In the event that an irradiated cell is altered rather than killed, the outcome is very different. Despite the existence of cell repair mechanisms and, in the whole organism, further surveillance systems for the elimination of such cells, the clone of cells which carry the modification induced by the radiation will have a higher probability than the original cell of acquiring the set of genetic changes necessary to cause uncontrolled replication. This may result in the manifestation of a malignant condition, a cancer. It may also result in a detrimental effect on the efficiency of the organ or system which the cell is a part of, with resultant ill health in the individual” [1].


[Thus, cancer need not be the only health detriment produced by radiation!]



If “dose” is to have any meaning at low levels of exposure, the inaccurate concept of a quantity of energy averaged over a large volume of cells must be discarded. In its place, the concept of dose must come to be seen as representing a probability of the number of particle tracks passing through cells within a specified volume and the likelihood that these will produce significant, irreparable lesions such as double-strand breaks. This shift in perspective, of conceptualizing dosage as discrete events rather than energy averaged over a mass, will be vehemently resisted by the regulatory bodies fronting for the Cult of Nuclearists. To acknowledge that the fluence of charged particles through a cell is the critical phenomenon for determining biological effect would necessitate admitting that internal emitters represent an enhanced hazard over external radiation and that the chemical form of the internal emitter must be taken into account when evaluating risk. The European Committee on Radiation Risk acknowledges the importance of these variables for biological effect and has added weighting factors to traditional dose calculations to take them into account. Why is this important? Take depleted uranium as an example. As we have seen, when the energy emitted by uranium is averaged over a large volume of tissue, the dose of energy it delivers appears insignificant, and DU weapons are made to appear harmless. However, when account is taken of the fact that uranium is an internal emitter of alpha particles, that each alpha emission violently disturbs only a small volume of cells in its immediate vicinity (increasing the probability of genetic damage to those cells actually hit or to bystander cells) and that certain compounds of uranium have an affinity for binding to DNA, the purported harmlessness of DU is unmasked as barefaced treachery.


Recent research confirms the enhanced hazard posed by the alpha emissions of depleted uranium. Scientists at the Radiation and Genome Stability Unit at Harwell in Oxfordshire, UK, working in conjunction with Mount Vernon Hospital in London, produced direct evidence that a single alpha particle emitted from DU can produce unrepaired genetic alterations in cells that are passed on to daughter cells during cell division.
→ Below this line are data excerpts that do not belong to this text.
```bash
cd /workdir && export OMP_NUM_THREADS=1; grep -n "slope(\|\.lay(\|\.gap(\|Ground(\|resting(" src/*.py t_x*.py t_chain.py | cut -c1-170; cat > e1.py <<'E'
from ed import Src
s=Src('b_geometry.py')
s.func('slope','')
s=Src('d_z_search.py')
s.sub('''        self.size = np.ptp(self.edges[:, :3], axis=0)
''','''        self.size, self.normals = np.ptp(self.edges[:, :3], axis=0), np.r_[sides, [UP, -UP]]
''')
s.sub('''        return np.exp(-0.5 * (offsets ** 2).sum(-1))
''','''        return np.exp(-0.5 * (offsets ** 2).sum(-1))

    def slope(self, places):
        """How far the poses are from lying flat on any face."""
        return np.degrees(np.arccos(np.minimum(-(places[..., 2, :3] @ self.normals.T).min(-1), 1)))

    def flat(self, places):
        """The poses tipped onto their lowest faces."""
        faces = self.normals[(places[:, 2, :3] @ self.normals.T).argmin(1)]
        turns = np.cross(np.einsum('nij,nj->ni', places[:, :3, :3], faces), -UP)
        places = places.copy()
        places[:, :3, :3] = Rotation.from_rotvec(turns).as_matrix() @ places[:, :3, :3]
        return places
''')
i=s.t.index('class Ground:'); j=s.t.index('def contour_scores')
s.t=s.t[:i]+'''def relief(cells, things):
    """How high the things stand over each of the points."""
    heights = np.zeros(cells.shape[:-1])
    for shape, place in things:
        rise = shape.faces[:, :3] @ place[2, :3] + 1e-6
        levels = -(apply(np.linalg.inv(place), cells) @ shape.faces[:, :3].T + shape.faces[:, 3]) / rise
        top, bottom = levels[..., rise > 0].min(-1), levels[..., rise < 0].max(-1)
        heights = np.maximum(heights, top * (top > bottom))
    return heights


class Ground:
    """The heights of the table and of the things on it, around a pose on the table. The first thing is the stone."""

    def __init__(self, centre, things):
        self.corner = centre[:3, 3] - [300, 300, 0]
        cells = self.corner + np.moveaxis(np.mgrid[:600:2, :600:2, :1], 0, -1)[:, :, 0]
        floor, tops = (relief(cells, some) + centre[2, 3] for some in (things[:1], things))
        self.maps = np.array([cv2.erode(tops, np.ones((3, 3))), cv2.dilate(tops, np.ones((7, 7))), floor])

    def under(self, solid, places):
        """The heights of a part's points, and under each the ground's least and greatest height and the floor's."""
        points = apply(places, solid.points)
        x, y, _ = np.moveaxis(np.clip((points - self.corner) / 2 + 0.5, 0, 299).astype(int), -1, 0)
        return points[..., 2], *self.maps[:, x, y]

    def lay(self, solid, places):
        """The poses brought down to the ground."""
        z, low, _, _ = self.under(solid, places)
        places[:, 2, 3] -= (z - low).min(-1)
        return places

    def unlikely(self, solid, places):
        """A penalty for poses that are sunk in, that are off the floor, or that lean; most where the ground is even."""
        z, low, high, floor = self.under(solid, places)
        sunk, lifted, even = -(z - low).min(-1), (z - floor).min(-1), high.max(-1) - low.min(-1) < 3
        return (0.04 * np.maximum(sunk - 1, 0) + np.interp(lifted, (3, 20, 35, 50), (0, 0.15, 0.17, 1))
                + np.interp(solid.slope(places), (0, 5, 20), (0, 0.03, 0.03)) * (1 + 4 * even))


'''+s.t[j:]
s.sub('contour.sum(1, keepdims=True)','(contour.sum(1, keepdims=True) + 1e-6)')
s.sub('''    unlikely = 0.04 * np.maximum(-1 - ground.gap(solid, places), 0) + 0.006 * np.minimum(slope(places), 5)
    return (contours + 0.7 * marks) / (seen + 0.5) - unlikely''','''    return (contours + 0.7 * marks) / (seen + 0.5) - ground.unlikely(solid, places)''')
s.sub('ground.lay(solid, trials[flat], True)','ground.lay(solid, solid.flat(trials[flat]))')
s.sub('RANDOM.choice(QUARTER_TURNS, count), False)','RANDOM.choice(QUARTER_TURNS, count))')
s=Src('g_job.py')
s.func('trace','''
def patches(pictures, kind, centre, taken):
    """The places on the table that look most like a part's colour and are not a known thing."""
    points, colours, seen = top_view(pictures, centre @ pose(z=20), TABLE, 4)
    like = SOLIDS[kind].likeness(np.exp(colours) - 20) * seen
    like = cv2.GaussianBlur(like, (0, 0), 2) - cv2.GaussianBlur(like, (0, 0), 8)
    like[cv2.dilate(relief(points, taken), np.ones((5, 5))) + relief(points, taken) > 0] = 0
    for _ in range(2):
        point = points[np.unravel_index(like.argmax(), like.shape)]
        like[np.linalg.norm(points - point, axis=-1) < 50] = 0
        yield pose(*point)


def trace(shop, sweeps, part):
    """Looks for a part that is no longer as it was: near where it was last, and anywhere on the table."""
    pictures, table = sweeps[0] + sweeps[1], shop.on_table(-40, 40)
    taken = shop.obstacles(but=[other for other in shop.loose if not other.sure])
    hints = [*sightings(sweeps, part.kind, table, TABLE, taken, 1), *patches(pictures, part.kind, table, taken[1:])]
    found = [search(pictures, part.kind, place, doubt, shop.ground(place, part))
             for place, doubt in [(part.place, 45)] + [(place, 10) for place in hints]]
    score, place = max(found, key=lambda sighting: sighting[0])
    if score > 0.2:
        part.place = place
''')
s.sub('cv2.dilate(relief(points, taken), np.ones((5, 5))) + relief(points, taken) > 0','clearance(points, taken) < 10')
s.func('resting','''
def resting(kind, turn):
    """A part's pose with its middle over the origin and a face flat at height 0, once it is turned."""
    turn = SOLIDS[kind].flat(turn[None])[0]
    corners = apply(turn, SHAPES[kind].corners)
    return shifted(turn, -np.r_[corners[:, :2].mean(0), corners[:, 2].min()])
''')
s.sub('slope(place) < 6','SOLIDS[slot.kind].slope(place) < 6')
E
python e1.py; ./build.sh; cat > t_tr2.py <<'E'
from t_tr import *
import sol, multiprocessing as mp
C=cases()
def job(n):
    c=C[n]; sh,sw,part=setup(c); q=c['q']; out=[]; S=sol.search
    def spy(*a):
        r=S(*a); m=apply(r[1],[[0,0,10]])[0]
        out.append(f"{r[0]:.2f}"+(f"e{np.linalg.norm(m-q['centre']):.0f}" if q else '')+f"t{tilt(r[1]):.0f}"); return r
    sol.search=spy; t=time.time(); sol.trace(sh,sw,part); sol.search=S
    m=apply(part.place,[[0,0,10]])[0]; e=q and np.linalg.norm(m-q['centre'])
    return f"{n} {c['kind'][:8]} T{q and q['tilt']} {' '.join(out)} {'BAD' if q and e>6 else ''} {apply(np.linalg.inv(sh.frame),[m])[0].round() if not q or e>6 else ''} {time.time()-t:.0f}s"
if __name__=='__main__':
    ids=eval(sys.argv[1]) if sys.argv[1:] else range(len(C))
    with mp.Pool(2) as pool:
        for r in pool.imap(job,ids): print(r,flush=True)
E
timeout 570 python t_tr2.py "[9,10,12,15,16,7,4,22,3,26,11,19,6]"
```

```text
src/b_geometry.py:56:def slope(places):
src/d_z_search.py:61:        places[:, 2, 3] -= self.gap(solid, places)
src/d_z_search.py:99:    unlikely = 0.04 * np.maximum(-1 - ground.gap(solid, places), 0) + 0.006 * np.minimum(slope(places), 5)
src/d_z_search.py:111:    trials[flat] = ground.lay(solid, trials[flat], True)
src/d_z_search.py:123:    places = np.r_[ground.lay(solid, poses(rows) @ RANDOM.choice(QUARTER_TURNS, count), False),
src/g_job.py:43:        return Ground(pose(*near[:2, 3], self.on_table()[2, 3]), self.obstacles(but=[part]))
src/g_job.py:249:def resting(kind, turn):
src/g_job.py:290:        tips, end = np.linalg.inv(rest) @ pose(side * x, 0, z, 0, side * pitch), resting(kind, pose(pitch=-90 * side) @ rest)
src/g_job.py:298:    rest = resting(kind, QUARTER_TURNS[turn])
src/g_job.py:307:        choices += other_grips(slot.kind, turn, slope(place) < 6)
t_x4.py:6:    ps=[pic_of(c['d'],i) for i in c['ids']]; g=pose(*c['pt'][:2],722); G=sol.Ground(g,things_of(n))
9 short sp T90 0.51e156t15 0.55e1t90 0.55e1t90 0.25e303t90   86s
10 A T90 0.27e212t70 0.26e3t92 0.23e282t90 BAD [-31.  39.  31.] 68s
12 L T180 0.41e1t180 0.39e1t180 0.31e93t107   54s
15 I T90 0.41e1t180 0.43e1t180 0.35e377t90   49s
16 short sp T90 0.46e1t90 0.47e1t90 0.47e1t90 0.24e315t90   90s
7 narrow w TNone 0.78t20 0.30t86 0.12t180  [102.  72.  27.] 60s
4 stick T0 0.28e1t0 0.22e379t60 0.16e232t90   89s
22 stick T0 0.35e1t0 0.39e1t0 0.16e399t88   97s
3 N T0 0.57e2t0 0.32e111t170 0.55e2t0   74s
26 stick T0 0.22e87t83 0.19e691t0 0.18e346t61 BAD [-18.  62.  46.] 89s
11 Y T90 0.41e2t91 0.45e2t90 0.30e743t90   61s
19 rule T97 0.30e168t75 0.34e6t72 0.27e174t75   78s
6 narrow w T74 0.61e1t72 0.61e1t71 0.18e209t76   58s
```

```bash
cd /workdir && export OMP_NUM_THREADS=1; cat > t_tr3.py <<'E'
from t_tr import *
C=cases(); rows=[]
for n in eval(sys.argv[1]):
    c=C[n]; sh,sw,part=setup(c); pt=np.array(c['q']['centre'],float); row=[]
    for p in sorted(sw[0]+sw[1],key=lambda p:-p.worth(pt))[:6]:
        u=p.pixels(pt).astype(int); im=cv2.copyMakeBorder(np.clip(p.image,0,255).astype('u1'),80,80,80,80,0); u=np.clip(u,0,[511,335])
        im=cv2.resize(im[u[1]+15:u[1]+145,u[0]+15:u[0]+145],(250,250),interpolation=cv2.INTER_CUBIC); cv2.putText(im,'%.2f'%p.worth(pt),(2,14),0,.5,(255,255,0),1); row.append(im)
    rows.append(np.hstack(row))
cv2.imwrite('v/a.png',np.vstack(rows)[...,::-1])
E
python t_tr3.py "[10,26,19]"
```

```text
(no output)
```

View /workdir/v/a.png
Groups of human blood cells were exposed to a single alpha particle and left to divide a dozen times or more. Study of this cell population revealed that 25% of the daughter cells had distinctive patterns of bent and broken chromosomes. Such damage can be a precursor to cancer expression. According to Professor Dudley Goodhead, the Harwell unit’s director: “This work shows for the first time that even a single alpha particle can induce genomic instability in a cell” [2].



Bibliography


[1] European Committee on Radiation Risk (ECRR). Recommendations of the European Committee on Radiation Risk: the Health Effects of Ionising Radiation Exposure at Low Doses for Radiation Protection Purposes. Regulators' Edition. Brussels; 2003. www.euradcom.org.


Edwards R. How Just One Single Atom of DU Can Cause Cancer. Sunday Herald (Scotland), Jan 21., 2001.